Die im vorliegenden Verfahren beantragte Entscheidung hängt von dem Bestehen oder Nichtbestehen dieses Rechtsverhältnisses ab. Wird in jenem Verfahren rechtskräftig festgestellt, dass die Antragsgegnerin gegenüber dem Antragsteller nicht verpflichtet ist, sich auf das Schlichtungsverfahren einzulassen, ist der Antrag auf Bestellung eines Vorsitzenden der Schlichtungsstelle und Festlegung der Zahl der Beisitzer mangels Rechtschutzbedürfnisses zurückzuweisen. Wird die negative Feststellungsklage in jenem Verfahren rechtskräftig abgewiesen, steht damit fest, dass das Schlichtungsverfahren durchzuführen ist. Dann hat das Oberlandesgericht einen Vorsitzenden der Schlichtungsstelle zu bestellen und die Zahl der Beisitzer zu bestimmen.
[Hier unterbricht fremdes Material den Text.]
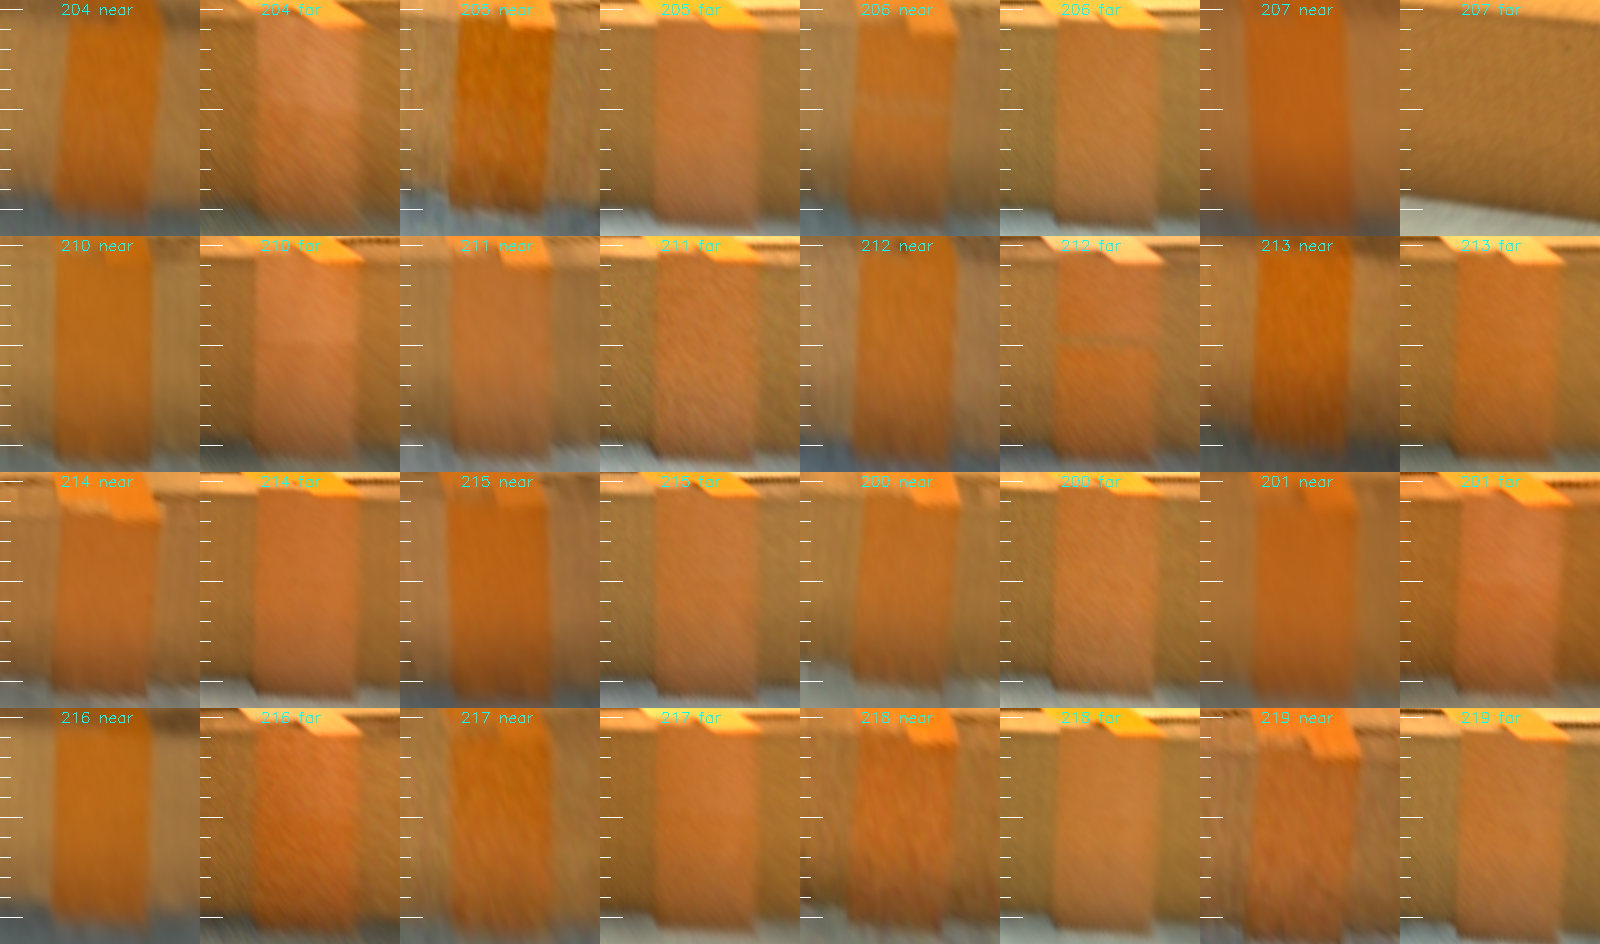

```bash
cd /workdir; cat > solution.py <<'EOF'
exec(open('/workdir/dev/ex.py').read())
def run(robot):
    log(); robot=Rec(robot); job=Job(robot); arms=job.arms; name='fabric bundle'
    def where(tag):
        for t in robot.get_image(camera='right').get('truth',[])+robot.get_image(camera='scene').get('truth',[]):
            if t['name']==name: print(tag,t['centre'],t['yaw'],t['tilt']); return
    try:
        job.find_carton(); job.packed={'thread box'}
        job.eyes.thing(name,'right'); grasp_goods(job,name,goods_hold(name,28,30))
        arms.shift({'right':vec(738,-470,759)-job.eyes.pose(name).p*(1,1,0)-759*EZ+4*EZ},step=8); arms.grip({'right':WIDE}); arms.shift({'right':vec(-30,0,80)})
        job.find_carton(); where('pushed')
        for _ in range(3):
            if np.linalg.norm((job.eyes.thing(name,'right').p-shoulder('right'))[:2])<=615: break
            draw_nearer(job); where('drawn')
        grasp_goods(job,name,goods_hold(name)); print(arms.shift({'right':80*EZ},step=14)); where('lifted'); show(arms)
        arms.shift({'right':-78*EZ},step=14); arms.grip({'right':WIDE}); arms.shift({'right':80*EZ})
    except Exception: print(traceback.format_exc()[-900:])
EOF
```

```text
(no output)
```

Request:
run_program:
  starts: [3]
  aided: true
3. Die Aussetzung der Verhandlung steht nach § 148 ZPO im Ermessen des Gerichts. Sie ist im Verfahren der Rechtsbeschwerde nicht auf ihre Zweckmäßigkeit, sondern allein daraufhin zu überprüfen, ob die gesetzlichen Grenzen des Ermessens eingehalten sind (BGH, Beschluss vom 3. März 2005 - IX ZB 33/04, NJW-RR 2005, 925, 926 mwN). Die Entscheidung des Oberlandesgerichts hält einer solchen Nachprüfung stand.
Die Rechtsbeschwerde macht geltend, der Gesetzgeber habe das Verfahren zur Bestellung einer Schlichtungsstelle für den Fall einer fehlenden Einigung der Parteien im Interesse einer Beschleunigung des Verfahrens nach § 36 9 Abs. 3 UrhG bewusst beim Oberlandesgericht als einziger zuständiger Instanz konzentriert. Dem widerspräche es, wenn das Vorliegen der Voraussetzungen eines Schlichtungsverfahrens in einem weiteren Verfahren im üblichen Rechtsweg zu klären wäre. Das Oberlandesgericht habe daher im Rahmen des Verfahrens zur Bestellung einer Schlichtungsstelle selbst zu prüfen, ob die Voraussetzungen eines Schlichtungsverfahrens vorliegen. Dabei habe es sich allerdings auf eine Offensichtlichkeitsprüfung zu beschränken. Damit dringt die Rechtsbeschwerde nicht durch.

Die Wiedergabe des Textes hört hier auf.